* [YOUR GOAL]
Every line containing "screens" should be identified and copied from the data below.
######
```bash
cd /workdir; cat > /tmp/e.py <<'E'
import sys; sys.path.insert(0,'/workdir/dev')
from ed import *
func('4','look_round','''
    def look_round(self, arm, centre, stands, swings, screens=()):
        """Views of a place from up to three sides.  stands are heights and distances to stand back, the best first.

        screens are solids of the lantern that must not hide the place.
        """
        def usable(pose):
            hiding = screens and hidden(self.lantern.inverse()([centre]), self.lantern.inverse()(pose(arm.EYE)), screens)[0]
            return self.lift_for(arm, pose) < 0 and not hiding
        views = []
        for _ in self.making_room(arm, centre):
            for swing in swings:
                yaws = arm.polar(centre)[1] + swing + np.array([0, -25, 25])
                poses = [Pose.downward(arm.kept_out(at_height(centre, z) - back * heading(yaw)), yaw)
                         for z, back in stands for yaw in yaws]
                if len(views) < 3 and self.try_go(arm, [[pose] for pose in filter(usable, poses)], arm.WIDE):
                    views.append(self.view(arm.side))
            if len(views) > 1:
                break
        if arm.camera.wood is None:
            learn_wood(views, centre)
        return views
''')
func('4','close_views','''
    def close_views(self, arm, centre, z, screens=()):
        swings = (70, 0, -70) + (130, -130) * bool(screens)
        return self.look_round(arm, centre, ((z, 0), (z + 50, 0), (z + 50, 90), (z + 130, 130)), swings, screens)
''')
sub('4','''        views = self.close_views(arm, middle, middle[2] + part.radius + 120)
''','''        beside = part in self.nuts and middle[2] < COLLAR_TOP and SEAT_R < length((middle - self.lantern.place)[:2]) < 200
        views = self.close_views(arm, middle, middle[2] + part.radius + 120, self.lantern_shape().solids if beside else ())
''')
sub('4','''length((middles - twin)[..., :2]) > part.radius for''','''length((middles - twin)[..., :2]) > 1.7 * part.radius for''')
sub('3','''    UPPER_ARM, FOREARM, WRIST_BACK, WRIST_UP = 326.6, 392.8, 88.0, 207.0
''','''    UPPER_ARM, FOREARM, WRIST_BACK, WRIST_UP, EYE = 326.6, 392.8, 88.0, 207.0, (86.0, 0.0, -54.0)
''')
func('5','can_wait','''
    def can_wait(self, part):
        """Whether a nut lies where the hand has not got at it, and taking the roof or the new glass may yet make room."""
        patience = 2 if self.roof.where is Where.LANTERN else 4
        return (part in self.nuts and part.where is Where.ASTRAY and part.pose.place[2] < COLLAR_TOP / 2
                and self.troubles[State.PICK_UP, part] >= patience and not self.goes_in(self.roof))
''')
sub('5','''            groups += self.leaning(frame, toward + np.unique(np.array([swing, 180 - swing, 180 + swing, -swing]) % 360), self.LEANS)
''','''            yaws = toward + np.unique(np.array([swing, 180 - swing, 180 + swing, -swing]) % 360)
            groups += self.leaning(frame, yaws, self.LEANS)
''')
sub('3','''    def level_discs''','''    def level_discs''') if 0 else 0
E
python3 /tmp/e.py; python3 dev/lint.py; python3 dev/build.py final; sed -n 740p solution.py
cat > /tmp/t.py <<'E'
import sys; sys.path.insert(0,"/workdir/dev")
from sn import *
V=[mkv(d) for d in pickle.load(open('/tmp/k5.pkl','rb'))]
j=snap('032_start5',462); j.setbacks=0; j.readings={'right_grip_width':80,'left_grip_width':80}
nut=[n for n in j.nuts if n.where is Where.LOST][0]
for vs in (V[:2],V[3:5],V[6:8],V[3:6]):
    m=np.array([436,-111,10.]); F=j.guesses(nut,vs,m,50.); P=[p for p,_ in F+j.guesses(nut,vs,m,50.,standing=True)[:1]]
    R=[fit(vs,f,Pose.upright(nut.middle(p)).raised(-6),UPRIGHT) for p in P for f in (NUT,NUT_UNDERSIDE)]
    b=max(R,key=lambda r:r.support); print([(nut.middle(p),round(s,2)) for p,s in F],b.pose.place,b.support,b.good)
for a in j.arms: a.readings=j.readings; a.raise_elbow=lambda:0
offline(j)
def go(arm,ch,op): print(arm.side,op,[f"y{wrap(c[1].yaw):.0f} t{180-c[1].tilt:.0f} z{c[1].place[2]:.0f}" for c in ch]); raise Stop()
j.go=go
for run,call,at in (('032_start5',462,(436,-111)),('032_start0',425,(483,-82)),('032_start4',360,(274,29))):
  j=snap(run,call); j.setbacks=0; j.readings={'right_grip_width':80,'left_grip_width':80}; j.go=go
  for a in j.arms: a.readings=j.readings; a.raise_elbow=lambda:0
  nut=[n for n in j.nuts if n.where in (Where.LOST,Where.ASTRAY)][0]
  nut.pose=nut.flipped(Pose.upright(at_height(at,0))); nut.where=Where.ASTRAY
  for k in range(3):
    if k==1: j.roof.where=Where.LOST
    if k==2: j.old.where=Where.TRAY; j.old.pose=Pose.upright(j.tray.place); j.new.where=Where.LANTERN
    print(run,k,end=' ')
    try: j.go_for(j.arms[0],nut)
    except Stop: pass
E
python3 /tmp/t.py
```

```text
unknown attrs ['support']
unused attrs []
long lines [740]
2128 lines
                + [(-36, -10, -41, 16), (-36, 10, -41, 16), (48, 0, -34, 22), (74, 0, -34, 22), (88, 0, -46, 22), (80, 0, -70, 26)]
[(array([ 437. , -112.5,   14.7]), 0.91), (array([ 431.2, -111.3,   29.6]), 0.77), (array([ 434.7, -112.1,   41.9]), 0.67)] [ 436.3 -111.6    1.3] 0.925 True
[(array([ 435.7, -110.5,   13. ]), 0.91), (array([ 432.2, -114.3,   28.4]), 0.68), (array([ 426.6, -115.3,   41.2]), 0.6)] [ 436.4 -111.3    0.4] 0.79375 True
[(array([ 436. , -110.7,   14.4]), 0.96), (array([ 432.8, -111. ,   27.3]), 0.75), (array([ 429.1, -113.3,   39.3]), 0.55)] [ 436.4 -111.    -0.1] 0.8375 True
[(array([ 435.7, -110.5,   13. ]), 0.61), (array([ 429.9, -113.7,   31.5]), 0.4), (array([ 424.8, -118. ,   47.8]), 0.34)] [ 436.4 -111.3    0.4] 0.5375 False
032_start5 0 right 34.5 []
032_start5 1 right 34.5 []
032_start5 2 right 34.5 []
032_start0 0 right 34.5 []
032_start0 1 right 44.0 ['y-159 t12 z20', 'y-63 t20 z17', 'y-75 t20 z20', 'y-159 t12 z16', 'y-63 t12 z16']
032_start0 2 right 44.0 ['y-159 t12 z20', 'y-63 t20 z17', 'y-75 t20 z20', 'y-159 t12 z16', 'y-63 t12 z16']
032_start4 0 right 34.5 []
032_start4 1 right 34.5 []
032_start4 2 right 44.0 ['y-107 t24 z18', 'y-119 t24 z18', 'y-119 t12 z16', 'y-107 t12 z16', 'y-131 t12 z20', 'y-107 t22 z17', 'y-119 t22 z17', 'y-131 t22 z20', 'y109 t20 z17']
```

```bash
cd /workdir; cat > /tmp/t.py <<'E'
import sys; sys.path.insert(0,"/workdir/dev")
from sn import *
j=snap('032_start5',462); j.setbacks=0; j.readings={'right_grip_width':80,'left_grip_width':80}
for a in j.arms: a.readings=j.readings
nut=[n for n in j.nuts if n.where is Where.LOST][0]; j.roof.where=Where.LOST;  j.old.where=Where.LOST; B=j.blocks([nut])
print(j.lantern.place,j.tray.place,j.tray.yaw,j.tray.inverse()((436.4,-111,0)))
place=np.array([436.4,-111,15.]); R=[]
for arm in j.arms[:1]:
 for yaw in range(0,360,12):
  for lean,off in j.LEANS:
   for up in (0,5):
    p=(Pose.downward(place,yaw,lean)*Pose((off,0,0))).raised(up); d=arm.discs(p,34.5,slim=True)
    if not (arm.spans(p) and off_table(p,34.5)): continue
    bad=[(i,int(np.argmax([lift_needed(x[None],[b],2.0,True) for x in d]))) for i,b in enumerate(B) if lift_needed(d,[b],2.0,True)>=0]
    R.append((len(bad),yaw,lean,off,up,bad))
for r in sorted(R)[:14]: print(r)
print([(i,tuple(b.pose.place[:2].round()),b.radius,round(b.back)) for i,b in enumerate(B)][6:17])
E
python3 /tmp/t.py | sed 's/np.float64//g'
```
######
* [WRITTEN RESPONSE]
    def look_round(self, arm, centre, stands, swings, screens=()):
        screens are solids of the lantern that must not hide the place.
            hiding = screens and hidden(self.lantern.inverse()([centre]), self.lantern.inverse()(pose(arm.EYE)), screens)[0]
    def close_views(self, arm, centre, z, screens=()):
        swings = (70, 0, -70) + (130, -130) * bool(screens)
        return self.look_round(arm, centre, ((z, 0), (z + 50, 0), (z + 50, 90), (z + 130, 130)), swings, screens)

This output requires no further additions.